Além de intervenções de controlo, nas áreas de influência de alguns dos parceiros, e uma forte aposta na sensibilização ambiental, este projeto convida entidades públicas e privadas a aderir à Estratégia Transnacional de luta contra a Cortaderia no Arco do Atlântico, oferecendo formação e consultoria profissional para melhorar a gestão da espécie com a finalidade de travar a sua expansão e, onde for possível, erradicar a sua presença.
Todos os Municípios, Comunidades Intermunicipais, Concessionárias de (Auto)Estradas, assim como outras entidades, incluindo Associações, ONGs, empresas, foram já contactadas e convidadas a aderir. Existem, até à data, 63 entidades portuguesas aderentes de entre um total de 185 entidades nos três países. Entre estas, em Portugal podem destacar-se, por exemplo, pelo papel ativo nesta luta, os Municípios de Ílhavo, Leiria, Lousada, Soure e Vila Nova de Poiares, uns de forma mais «musculada», com ações de controlo, outros apostando na prevenção com ações de sensibilização dos cidadãos ou voluntariado para mapear a espécie ou remover as plumas: são exemplos inspiradores que, segundo Hélia Marchante, “mostram que ainda que o desafio seja grande, é possível ganhar algumas batalhas!”. No entanto, lamenta, “muitas entidades não chegaram sequer a responder ao convite de adesão e entre as aderentes há algumas que tardam em intervir de forma mais proativa permitindo o avançar da invasão da espécie com consequentes impactes negativos que se avolumam rapidamente”.

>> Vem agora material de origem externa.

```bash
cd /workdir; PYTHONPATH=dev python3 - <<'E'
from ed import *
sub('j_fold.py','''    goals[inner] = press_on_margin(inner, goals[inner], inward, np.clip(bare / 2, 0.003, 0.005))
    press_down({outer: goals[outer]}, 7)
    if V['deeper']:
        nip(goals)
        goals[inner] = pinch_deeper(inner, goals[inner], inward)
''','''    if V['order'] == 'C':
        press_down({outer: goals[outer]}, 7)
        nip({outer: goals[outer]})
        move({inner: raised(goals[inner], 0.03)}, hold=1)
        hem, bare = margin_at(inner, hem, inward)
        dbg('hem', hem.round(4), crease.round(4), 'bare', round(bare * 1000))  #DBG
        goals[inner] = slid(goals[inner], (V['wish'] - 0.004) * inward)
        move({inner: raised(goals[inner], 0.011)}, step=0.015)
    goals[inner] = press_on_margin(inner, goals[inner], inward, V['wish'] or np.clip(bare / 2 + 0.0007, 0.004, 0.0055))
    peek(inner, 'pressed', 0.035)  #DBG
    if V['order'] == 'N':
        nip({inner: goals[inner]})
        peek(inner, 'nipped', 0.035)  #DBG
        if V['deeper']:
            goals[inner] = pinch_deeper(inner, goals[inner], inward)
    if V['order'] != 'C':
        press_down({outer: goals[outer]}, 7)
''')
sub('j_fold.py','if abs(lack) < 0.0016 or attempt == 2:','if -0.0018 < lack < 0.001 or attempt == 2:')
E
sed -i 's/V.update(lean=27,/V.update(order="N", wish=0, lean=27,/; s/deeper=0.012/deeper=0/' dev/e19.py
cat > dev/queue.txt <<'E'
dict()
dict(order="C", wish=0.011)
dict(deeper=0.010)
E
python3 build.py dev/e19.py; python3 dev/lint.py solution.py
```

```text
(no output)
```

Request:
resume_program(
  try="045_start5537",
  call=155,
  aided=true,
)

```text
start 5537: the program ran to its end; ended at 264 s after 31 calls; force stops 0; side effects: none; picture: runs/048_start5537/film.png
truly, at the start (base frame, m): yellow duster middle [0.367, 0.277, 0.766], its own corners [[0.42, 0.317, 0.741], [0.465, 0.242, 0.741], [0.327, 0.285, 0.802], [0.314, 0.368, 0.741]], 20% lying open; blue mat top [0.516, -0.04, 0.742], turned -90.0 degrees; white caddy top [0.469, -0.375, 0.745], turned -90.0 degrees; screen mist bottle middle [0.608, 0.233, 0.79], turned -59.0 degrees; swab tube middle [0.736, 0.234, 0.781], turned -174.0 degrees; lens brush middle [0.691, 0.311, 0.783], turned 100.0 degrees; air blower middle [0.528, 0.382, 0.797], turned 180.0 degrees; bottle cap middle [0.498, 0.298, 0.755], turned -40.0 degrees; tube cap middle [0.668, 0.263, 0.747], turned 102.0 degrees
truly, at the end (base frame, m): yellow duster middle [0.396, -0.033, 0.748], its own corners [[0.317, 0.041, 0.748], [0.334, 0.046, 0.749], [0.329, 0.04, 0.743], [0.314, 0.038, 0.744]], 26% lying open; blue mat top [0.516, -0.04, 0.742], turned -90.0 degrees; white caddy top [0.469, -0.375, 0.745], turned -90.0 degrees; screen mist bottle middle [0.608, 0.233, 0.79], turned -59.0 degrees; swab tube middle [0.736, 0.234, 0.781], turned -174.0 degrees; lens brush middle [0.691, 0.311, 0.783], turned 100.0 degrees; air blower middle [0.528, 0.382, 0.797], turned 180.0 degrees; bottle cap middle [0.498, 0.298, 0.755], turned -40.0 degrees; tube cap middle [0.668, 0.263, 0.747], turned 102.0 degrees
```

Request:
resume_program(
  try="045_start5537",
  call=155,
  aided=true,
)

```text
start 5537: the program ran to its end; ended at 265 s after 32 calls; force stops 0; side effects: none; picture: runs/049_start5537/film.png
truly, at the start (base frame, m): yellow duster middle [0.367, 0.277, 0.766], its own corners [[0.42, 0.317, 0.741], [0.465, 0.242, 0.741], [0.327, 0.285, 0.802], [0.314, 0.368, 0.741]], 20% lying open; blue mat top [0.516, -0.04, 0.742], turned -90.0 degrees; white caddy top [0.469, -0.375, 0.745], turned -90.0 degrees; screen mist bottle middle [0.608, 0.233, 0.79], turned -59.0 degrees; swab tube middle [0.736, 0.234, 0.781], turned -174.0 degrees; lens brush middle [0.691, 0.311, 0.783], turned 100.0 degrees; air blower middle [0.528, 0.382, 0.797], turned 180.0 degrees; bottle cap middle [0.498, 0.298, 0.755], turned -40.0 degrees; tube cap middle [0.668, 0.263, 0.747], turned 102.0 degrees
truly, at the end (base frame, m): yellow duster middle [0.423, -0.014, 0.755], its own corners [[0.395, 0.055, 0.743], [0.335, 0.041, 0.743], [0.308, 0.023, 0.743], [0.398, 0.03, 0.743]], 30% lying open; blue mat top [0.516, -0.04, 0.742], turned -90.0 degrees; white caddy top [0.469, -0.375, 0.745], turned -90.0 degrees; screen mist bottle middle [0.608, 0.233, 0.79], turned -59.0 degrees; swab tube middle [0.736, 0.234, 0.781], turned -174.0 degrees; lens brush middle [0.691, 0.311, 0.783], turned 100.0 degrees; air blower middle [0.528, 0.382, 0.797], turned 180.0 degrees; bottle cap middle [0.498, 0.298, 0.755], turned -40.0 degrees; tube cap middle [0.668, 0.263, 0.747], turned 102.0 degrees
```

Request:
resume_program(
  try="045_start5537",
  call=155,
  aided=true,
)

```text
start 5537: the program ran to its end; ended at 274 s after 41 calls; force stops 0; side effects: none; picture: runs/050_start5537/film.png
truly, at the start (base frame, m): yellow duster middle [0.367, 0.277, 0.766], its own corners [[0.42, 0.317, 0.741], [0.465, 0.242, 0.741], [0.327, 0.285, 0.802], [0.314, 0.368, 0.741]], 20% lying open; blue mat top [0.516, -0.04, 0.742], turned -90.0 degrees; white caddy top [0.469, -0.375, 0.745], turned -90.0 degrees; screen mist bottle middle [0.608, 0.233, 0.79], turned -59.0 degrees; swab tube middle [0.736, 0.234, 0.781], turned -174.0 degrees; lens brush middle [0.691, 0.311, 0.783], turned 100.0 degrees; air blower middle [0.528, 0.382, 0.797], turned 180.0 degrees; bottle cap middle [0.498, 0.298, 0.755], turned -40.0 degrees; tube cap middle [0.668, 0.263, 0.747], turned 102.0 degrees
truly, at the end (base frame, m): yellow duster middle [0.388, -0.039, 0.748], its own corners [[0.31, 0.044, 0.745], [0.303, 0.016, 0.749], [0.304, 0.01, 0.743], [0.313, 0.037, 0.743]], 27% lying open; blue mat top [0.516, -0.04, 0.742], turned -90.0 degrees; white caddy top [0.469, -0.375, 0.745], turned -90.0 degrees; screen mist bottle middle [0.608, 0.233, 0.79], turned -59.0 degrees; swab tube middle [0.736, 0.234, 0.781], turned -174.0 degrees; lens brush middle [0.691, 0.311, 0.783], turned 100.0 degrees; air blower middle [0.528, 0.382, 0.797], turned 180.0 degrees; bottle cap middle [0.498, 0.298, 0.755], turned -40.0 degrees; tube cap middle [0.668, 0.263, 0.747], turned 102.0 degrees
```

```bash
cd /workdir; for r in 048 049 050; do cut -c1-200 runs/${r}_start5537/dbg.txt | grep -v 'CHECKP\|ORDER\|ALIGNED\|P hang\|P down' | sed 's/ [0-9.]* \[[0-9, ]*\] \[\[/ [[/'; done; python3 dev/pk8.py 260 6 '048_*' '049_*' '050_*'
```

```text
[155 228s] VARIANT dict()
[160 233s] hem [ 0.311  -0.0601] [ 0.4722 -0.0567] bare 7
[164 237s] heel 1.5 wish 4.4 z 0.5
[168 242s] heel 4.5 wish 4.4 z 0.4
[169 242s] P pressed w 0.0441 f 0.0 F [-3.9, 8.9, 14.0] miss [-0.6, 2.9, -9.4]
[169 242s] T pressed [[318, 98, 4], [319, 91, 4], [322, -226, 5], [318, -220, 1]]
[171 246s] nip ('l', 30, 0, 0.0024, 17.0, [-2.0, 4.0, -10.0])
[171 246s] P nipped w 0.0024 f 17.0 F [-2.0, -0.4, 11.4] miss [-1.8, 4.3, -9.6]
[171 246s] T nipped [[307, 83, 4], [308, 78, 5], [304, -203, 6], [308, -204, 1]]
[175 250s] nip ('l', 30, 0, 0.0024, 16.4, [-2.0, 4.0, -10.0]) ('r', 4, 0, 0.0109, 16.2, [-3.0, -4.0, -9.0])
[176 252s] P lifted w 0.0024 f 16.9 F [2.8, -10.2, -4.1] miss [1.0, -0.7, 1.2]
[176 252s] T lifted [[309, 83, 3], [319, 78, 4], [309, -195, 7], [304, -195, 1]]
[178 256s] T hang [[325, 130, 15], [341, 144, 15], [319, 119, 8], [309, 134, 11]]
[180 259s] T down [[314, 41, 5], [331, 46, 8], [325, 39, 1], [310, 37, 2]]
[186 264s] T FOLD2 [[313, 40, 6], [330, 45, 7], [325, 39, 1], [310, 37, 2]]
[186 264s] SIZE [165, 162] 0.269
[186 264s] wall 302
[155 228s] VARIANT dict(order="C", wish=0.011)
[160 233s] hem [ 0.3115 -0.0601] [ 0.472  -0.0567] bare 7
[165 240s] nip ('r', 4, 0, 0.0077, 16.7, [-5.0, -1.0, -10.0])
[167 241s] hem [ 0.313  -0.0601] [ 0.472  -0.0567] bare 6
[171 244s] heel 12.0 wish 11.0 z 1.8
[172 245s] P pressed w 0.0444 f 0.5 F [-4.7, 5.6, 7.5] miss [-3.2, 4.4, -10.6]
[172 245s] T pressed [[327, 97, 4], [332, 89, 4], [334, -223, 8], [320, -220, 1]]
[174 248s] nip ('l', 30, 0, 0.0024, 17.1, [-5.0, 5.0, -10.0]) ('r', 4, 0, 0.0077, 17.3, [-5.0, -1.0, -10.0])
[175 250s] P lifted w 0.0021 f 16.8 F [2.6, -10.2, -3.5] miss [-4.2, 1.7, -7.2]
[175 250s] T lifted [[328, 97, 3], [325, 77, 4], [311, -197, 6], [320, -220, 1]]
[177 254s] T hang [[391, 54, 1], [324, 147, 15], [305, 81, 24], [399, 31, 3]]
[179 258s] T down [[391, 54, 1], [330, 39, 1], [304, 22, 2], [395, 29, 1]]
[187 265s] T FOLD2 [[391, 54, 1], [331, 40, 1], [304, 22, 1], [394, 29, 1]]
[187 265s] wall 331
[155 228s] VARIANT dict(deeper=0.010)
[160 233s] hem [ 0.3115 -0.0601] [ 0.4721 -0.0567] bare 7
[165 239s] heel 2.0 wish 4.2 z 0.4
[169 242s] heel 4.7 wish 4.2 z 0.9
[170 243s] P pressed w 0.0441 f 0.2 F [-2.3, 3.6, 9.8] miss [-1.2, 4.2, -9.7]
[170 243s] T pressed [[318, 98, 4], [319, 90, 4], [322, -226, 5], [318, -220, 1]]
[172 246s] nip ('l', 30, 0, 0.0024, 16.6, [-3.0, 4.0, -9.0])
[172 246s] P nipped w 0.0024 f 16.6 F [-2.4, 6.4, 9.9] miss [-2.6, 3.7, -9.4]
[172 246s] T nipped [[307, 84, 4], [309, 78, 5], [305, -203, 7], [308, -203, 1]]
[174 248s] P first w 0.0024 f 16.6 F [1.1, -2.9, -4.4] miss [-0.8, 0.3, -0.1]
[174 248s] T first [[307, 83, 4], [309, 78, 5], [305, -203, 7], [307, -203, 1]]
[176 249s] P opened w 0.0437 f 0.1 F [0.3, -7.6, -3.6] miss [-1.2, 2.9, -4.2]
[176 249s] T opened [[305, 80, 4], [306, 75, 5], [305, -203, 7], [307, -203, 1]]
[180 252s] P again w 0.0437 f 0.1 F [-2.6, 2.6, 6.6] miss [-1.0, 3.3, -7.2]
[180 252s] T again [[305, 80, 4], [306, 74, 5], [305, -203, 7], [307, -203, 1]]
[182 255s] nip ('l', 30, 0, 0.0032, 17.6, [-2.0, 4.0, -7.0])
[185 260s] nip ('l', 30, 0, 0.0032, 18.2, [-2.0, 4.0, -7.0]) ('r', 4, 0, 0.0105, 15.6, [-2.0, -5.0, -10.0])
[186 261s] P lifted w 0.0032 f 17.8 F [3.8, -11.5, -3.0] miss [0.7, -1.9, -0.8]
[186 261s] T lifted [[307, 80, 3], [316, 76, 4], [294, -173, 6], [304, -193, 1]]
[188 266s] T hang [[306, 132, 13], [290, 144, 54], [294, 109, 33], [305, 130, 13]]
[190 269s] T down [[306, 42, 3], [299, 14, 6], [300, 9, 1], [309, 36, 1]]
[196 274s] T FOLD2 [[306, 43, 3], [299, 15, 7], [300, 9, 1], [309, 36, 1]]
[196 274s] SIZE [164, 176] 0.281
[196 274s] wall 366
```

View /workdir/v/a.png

Hélia Marchante lança o repto: “se pertence a uma entidade pública ou privada que possui ou lida com esta espécie no seu território (ainda que pontualmente), pode juntar-se à Estratégia Transnacional, trabalhar em conjunto com parceiros que enfrentam o mesmo desafio, e passar a fazer a diferença usufruindo dos benefícios que o projeto lhe pode oferecer. Se, por outro lado, é um cidadão preocupado, pode controlar a espécie nos seus terrenos (se os tiver), deixar de usar a espécie, ou fazer pressão junto das entidades para que controlem esta (e outras) espécie invasora. Pode também divulgar o projeto COOP Cortaderia e a possibilidade de adesão à Estratégia junto de empresas, escolas, associações e, principalmente, dos agentes políticos locais (juntas de freguesia e municípios). Se for professor, temos ainda um programa de ciência cidadã no qual pode participar com grupos de alunos e contribuir ativamente para aumentar o conhecimento, o mapeamento e o controlo desta espécie”.